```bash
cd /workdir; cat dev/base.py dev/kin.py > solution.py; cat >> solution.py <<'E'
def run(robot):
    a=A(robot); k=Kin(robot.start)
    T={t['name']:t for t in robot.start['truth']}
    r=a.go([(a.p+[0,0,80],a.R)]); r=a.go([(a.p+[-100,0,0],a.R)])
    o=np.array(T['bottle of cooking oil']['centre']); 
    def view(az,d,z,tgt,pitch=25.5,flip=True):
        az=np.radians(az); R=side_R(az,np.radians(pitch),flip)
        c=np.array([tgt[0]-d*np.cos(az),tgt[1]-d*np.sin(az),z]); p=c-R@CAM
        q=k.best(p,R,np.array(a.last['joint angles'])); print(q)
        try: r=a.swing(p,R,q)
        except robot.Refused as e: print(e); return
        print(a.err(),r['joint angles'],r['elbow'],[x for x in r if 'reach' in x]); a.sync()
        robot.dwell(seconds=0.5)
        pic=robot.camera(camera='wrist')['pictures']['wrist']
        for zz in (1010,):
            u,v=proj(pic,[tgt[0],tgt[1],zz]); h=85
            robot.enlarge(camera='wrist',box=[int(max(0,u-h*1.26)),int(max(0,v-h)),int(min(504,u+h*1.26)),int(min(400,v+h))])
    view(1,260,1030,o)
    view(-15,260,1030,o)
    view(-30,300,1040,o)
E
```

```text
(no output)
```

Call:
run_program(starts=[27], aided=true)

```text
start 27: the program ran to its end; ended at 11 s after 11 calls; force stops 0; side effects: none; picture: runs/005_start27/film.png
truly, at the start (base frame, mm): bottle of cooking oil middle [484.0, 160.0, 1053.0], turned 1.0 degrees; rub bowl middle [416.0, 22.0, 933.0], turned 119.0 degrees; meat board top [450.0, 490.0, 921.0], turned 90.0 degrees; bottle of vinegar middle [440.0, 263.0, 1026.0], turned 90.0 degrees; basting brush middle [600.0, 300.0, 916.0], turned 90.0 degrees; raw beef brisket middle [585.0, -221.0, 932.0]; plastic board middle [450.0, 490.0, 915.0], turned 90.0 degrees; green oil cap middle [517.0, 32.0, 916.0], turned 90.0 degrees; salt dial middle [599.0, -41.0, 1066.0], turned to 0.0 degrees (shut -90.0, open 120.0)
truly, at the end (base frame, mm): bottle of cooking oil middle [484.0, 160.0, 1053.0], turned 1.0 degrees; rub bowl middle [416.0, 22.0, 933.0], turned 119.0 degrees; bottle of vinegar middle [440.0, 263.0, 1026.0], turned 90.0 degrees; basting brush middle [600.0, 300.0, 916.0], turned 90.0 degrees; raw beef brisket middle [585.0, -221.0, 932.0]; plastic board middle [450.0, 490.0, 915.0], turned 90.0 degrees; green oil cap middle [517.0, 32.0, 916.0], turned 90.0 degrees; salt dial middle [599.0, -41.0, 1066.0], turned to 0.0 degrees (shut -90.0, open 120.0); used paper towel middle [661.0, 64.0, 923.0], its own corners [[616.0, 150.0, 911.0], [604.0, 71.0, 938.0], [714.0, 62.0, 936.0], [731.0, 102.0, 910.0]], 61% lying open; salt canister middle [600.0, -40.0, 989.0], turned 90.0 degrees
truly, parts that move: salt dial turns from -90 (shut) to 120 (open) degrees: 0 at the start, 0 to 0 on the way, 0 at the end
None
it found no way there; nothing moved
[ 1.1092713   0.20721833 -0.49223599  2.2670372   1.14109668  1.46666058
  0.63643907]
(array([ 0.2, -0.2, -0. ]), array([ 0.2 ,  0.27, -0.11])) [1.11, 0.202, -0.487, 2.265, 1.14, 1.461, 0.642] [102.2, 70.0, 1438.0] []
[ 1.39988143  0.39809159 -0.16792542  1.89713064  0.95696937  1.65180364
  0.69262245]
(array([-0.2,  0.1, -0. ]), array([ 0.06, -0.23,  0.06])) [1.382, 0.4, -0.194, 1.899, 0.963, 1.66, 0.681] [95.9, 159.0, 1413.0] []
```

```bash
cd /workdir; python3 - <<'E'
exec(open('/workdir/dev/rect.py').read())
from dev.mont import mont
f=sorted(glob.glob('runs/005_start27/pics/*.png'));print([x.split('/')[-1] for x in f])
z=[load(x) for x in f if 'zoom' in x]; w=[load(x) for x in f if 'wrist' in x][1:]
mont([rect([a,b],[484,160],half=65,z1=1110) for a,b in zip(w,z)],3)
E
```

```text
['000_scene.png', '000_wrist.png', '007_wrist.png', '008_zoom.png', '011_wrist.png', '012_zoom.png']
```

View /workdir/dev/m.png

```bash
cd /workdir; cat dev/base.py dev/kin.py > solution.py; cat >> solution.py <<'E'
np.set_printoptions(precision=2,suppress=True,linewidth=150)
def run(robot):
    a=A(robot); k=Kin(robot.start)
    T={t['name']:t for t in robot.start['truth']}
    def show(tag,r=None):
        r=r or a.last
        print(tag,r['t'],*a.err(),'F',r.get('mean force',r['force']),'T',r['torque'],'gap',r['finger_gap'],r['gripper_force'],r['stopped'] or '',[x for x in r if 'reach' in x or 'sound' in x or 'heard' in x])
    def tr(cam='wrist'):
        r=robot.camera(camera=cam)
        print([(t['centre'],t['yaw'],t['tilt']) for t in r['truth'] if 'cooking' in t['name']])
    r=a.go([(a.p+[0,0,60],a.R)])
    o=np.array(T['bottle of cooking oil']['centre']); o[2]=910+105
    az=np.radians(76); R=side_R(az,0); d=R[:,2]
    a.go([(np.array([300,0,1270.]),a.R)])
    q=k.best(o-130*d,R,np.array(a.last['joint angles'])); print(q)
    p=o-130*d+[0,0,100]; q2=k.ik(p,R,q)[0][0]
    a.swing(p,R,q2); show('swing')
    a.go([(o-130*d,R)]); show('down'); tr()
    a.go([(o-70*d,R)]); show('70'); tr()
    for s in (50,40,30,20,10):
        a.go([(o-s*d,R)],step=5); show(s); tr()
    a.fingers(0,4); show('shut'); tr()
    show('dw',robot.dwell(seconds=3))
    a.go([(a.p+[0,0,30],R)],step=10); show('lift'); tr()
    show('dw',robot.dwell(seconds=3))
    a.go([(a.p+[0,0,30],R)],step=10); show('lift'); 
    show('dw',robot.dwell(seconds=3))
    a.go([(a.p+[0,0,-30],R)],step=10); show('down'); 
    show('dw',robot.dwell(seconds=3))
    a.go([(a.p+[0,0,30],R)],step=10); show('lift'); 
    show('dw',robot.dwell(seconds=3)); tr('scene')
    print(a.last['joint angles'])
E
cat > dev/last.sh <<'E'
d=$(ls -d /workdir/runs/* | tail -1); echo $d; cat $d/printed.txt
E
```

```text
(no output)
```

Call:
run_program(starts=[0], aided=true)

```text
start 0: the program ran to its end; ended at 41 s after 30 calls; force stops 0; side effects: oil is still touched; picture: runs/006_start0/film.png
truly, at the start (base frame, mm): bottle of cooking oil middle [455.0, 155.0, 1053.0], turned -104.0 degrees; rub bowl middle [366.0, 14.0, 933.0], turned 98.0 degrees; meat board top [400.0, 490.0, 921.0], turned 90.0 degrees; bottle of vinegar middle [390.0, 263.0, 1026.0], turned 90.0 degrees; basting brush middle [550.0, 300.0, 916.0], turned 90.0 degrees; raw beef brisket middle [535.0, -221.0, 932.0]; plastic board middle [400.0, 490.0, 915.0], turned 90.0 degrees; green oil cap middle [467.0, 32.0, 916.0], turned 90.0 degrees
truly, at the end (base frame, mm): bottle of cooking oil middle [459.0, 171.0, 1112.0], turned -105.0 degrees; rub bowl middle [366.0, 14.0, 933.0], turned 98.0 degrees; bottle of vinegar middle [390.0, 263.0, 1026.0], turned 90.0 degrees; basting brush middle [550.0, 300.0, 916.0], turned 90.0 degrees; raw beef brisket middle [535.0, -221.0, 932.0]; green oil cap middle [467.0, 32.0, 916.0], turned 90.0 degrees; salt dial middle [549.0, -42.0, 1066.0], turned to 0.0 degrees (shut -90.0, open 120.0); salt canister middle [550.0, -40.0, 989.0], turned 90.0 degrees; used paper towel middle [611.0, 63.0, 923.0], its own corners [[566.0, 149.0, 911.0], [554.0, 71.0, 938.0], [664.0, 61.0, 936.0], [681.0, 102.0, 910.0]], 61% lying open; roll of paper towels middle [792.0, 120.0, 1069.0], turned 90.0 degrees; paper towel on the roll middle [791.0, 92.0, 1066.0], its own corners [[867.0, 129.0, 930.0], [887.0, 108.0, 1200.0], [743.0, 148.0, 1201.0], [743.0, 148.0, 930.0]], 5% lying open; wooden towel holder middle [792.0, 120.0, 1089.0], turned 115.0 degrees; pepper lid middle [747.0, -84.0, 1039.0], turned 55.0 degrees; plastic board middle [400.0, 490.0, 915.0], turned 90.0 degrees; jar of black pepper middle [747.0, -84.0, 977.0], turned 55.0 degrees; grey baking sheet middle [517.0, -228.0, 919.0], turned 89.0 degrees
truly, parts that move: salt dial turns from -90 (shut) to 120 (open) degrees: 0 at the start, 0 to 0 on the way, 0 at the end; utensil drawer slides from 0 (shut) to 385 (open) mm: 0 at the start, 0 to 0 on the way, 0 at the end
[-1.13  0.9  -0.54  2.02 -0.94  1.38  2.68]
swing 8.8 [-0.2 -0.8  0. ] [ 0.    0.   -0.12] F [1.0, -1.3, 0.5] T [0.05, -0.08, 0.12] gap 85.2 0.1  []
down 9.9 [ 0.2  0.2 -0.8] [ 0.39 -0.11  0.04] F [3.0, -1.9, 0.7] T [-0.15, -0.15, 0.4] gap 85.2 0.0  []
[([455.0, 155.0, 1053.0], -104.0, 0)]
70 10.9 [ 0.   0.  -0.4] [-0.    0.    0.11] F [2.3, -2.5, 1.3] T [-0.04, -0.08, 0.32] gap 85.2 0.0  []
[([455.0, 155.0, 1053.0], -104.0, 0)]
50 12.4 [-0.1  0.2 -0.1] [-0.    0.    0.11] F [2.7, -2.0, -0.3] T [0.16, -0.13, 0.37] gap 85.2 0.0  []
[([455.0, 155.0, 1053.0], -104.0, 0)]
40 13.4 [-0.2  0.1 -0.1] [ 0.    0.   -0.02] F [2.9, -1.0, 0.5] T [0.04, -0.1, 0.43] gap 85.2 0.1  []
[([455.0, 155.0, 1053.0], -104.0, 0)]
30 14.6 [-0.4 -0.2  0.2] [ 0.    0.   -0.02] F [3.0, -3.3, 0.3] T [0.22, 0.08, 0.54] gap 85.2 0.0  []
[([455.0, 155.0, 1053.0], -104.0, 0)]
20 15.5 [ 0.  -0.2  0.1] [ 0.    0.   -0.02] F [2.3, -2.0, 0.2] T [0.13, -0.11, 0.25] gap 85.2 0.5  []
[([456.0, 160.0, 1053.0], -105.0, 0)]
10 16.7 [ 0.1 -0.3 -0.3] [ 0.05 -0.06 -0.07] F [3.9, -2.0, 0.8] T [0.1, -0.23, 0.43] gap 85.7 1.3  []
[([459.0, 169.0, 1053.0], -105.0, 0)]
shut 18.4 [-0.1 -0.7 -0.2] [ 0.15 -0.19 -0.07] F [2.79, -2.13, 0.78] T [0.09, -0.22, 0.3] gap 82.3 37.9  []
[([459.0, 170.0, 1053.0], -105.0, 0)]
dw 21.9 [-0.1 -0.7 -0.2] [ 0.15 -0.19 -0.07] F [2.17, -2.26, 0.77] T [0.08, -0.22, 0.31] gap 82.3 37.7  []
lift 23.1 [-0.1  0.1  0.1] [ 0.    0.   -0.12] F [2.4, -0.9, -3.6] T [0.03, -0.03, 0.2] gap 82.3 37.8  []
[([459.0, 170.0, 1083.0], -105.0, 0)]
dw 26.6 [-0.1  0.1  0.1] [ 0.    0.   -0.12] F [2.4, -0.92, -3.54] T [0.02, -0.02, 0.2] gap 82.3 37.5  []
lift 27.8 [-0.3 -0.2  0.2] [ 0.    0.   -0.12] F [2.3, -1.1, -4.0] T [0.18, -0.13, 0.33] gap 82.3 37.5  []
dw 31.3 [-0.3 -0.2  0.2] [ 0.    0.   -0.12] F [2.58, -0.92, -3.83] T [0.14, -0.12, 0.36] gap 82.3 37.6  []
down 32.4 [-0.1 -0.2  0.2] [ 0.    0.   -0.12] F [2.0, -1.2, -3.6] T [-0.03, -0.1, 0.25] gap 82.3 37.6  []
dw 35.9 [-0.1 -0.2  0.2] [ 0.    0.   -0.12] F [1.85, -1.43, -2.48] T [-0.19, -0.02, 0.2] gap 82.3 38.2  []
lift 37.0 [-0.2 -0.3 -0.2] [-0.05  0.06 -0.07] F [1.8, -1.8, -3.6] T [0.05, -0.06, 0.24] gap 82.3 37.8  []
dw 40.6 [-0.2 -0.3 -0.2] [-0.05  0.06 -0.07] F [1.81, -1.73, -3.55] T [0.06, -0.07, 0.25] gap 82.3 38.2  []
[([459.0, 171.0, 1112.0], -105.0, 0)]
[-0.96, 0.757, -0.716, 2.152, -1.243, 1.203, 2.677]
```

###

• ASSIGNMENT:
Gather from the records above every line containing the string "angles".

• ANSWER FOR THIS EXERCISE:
        q=k.best(p,R,np.array(a.last['joint angles'])); print(q)
        print(a.err(),r['joint angles'],r['elbow'],[x for x in r if 'reach' in x]); a.sync()
    q=k.best(o-130*d,R,np.array(a.last['joint angles'])); print(q)
    print(a.last['joint angles'])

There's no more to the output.